In the early days, tables were the only option, and tables are still very popular. When you design a page with a table, you essentially create a grid and use the cells of the table as containers for all of your text, images, and other elements. You can create complex designs by merging and splitting cells, and you can even nest a table inside a table cell to position elements. When you create a table, you have the added advantage that you can easily use the center alignment option to center the entire table, creating a page that stays centered on the screen, a design trick that makes it appear that your site is better using the real estate on a monitor, even when the site is viewed in different-sized browser windows.
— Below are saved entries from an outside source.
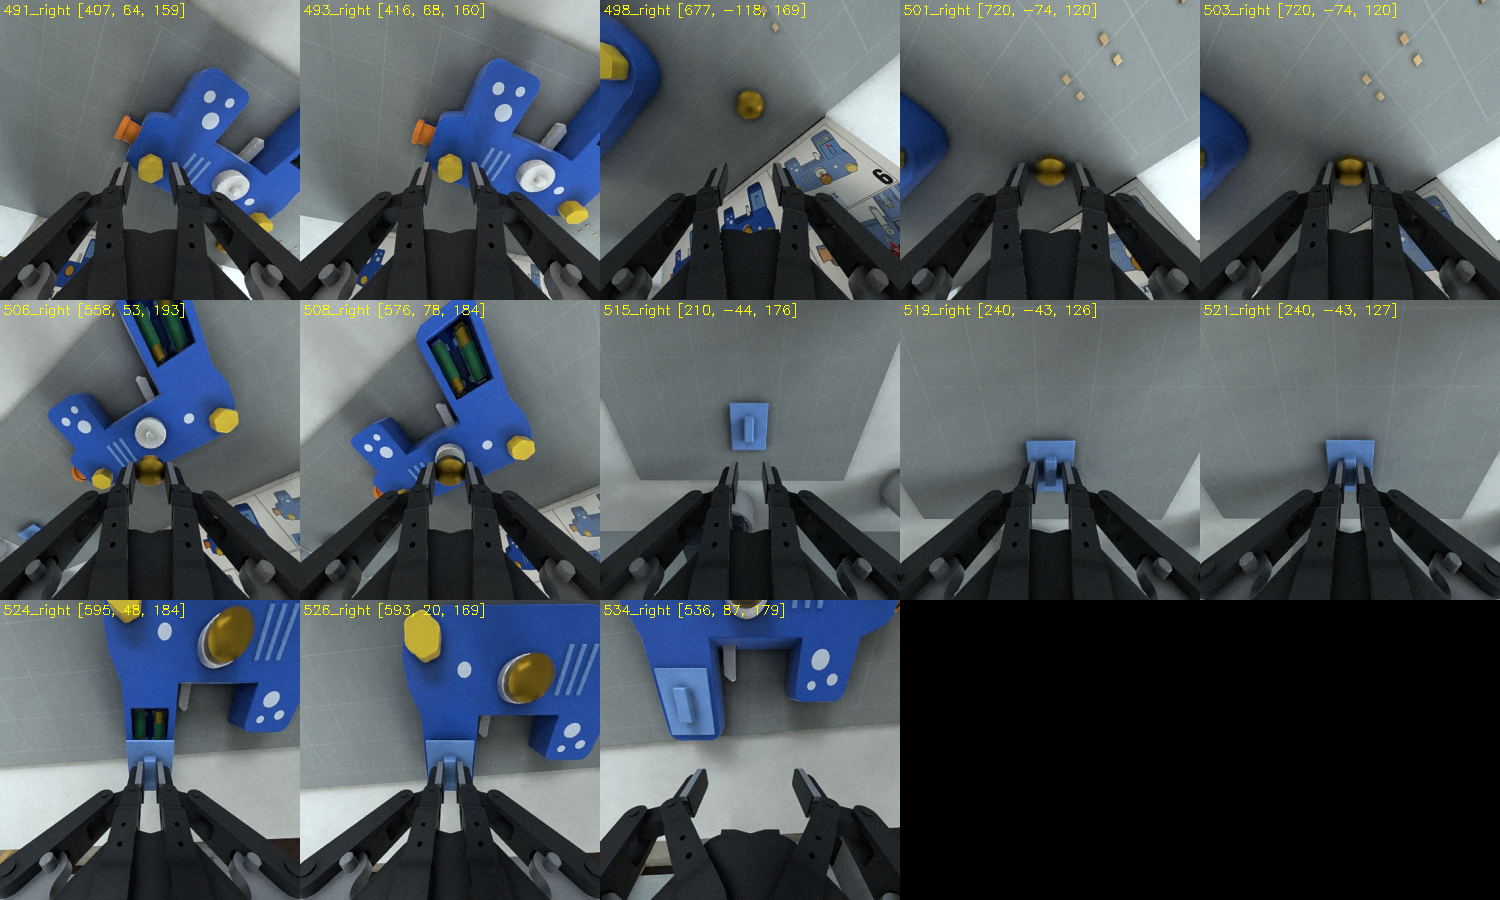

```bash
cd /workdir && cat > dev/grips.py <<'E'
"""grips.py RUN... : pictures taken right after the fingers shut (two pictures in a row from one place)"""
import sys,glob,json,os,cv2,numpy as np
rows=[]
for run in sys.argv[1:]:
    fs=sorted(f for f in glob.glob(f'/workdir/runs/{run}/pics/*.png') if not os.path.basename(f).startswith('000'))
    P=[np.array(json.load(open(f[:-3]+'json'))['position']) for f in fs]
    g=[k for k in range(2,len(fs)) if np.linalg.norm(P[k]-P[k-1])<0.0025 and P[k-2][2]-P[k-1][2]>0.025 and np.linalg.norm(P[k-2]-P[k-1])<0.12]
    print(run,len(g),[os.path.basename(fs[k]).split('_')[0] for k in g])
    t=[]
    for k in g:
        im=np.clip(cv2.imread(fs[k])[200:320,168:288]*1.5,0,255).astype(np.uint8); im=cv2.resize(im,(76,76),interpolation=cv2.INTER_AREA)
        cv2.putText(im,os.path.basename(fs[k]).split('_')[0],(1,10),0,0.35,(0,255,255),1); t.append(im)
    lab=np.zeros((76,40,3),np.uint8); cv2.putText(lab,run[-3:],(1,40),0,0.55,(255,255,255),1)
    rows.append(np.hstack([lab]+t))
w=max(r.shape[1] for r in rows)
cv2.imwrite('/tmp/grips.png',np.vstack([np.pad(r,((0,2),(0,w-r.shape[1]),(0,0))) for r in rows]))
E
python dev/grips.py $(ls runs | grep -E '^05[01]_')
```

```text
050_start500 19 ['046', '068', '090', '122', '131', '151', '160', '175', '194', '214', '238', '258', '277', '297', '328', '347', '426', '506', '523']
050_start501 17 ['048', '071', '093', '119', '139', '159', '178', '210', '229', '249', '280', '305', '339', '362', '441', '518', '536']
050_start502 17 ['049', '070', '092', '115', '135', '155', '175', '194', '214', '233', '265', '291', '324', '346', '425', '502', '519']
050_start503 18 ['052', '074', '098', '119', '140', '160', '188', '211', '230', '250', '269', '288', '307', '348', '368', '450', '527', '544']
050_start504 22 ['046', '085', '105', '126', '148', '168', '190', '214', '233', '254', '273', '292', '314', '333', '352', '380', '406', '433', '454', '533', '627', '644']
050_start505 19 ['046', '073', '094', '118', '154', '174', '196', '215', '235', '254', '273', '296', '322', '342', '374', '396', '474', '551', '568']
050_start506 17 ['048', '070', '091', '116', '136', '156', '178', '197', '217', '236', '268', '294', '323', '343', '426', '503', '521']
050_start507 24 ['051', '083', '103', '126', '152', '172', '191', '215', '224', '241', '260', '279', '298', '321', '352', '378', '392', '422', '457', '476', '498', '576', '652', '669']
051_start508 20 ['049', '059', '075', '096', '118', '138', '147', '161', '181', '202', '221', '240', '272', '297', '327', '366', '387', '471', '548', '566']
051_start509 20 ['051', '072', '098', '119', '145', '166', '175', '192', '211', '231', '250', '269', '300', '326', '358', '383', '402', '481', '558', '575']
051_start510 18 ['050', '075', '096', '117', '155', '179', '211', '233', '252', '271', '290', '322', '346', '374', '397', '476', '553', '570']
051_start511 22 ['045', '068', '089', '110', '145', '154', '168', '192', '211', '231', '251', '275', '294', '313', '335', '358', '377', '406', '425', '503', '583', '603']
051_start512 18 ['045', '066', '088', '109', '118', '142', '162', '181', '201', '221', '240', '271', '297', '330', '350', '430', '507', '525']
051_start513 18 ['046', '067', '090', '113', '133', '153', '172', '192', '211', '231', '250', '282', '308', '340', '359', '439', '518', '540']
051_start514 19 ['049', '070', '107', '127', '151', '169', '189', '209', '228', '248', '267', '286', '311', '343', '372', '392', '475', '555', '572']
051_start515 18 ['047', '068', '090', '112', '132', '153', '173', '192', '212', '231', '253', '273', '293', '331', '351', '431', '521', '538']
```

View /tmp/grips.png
A more recent option in Web design, and an increasingly popular one, is the layers feature. Layers in Dreamweaver are great because they're so easy to create and they offer the most precise design control possible on the Web. You'll find a tutorial on creating a design with layers in the September/October 2006 issue of Layers magazine (p. 64), but essentially, you just select the Layer icon in the Layout Insert bar, and then click-and-drag to create a layer anywhere on your page. Then you can insert images, text, or any other element into your layer, and you can move layers anywhere on a page by clicking-and-dragging the crosshairs at the top-left corner.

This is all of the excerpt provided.